MTHFR Mutation Test | İstanbul Laboratuvarları

What is the MTHFR mutation test?

In MTHFR gene mutation, which is one of the hereditary thrombophilias (coagulation disorders), homocysteine level increases and a tendency to clot occurs as a result of mutation in the methylenetetrahydrofolate enzyme gene. The most common C677T mutation is seen. It is seen in 2-15% of societies. Hyperhomocysteinemia may also occur for reasons other than MTHFR gene mutation. In hyperhomocysteinemia, the tendency to both arterial and venous thrombosis increases.

Thermolable MTHFR and Hyperhomocysteinemia

High levels of the amino acid homocysteine are another independent risk factor for venous thrombosis that have been identified in recent years. There is a 2-3 fold increase in the risk of VTE in patients with hyperhomocysteinemia, which can constitute up to 5% of the population.

Common causes of hyperhomocysteinemia include inadequate intake of folate, vitamins B6 or B12, and inherited defects of cystathionine synthase or methylenetetrahydrofolate reductase (mthfr) enzymes that play a role in homocysteine metabolism.
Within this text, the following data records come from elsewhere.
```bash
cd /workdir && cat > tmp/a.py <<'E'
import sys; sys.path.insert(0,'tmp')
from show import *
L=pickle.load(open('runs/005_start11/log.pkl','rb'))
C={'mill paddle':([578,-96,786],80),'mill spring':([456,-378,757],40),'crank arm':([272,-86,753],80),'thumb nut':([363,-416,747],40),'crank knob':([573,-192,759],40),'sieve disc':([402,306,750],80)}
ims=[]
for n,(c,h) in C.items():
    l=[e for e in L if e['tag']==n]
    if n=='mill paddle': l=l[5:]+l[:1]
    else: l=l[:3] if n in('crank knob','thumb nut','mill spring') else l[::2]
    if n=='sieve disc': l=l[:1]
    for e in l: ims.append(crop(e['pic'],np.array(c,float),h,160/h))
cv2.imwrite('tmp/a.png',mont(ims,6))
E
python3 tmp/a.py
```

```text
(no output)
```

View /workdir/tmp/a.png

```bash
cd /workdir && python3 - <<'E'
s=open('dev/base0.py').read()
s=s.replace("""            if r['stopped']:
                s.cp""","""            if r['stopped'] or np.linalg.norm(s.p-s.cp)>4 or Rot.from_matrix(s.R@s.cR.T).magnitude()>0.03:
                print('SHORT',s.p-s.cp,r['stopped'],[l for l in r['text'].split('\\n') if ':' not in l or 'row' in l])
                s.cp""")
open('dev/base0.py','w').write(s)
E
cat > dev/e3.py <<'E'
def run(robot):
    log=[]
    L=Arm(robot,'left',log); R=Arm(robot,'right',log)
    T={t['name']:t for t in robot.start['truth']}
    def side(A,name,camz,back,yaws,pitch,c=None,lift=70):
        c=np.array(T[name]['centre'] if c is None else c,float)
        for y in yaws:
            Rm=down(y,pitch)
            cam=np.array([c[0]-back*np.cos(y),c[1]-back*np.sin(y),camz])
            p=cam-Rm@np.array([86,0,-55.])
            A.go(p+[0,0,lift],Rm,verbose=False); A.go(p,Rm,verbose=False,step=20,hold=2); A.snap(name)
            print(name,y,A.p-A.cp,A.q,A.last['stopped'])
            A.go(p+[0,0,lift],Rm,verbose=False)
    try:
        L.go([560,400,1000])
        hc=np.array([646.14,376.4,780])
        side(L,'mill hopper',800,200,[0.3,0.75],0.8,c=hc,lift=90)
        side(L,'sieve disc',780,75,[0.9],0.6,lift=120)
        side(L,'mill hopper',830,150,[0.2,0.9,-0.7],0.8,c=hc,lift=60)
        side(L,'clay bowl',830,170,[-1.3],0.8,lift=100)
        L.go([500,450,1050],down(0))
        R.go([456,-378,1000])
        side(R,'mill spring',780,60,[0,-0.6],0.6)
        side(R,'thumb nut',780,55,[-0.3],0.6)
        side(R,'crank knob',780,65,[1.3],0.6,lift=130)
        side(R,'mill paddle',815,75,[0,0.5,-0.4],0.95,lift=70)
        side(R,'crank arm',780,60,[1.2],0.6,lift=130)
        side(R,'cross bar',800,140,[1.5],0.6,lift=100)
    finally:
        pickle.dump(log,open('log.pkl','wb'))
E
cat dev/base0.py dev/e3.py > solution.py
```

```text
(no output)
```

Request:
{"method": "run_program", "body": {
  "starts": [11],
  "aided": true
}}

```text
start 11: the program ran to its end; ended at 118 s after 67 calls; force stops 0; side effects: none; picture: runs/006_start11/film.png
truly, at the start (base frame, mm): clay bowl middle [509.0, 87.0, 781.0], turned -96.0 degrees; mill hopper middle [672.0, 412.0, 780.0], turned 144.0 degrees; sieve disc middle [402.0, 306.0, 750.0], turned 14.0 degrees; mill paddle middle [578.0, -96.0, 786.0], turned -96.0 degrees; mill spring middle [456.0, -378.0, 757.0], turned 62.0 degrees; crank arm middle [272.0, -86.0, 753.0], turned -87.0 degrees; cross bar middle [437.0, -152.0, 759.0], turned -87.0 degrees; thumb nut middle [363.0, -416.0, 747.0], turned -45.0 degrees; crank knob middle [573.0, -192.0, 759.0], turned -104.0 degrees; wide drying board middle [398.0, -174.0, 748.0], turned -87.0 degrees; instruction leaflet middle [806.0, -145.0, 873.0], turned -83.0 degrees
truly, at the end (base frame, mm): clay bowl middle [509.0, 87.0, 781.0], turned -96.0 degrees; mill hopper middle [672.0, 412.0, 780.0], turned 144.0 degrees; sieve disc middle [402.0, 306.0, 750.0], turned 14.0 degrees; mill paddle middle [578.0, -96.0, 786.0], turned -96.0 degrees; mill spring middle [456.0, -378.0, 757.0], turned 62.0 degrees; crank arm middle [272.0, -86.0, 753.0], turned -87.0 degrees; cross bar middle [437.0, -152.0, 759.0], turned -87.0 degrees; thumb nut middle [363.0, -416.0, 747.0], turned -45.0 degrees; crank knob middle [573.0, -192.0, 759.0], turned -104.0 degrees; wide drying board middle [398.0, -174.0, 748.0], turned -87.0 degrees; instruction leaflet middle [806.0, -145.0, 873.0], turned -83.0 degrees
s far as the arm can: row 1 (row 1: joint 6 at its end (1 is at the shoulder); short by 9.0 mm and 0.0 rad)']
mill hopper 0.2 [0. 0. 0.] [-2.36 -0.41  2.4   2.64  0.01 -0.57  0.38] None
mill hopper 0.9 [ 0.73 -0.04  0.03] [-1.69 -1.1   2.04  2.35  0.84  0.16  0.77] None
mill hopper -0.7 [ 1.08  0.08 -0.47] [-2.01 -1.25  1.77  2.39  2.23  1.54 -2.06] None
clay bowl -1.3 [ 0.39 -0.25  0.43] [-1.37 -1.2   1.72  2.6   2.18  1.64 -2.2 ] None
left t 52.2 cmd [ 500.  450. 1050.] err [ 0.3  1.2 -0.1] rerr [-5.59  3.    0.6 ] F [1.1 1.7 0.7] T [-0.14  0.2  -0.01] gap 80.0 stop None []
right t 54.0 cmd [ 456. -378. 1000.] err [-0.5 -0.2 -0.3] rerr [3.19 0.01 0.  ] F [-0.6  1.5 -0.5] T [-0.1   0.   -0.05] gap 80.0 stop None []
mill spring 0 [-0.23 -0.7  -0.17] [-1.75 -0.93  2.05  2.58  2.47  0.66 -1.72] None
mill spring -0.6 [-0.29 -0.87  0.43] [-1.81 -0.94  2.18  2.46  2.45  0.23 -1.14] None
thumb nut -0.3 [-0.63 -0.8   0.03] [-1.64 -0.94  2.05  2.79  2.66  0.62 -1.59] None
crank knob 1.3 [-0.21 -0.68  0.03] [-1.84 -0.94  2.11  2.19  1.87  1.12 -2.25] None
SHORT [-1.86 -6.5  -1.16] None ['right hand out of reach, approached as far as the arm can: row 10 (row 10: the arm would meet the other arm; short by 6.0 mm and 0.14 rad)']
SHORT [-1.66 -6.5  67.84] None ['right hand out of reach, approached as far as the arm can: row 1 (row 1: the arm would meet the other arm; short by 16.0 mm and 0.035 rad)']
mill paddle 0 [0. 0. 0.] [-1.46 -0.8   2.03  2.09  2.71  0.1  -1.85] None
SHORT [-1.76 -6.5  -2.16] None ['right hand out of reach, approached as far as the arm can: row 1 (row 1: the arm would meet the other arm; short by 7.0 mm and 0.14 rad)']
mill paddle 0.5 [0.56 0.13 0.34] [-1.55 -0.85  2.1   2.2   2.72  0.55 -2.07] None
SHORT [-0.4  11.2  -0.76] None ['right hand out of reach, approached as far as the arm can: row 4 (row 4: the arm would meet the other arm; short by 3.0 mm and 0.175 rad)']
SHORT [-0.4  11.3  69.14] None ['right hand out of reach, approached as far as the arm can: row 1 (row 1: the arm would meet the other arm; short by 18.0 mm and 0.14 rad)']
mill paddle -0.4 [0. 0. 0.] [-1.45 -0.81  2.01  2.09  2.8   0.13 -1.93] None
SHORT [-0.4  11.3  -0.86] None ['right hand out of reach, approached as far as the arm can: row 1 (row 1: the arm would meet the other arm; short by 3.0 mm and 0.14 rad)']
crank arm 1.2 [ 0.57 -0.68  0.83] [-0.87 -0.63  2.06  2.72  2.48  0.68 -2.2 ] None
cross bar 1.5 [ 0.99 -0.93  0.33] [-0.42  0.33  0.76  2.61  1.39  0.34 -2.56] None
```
While homocysteine measurements are applied in the examination of patients with arterial and venous thrombophilia, thermolabile-MTHFR mutation analysis, which is reported to be found in 5-15% of the normal population, is recommended in patients with pregnancy complications and in patients with hyperhomocysteinemia of unknown cause and their relatives.

In how many days MTHFR Mutation Test comes out:
The MTHFR Mutation Test is used with a blood sample. The reporting period of the test is between 15-20 days on average. For the test, hunger or satiety does not matter.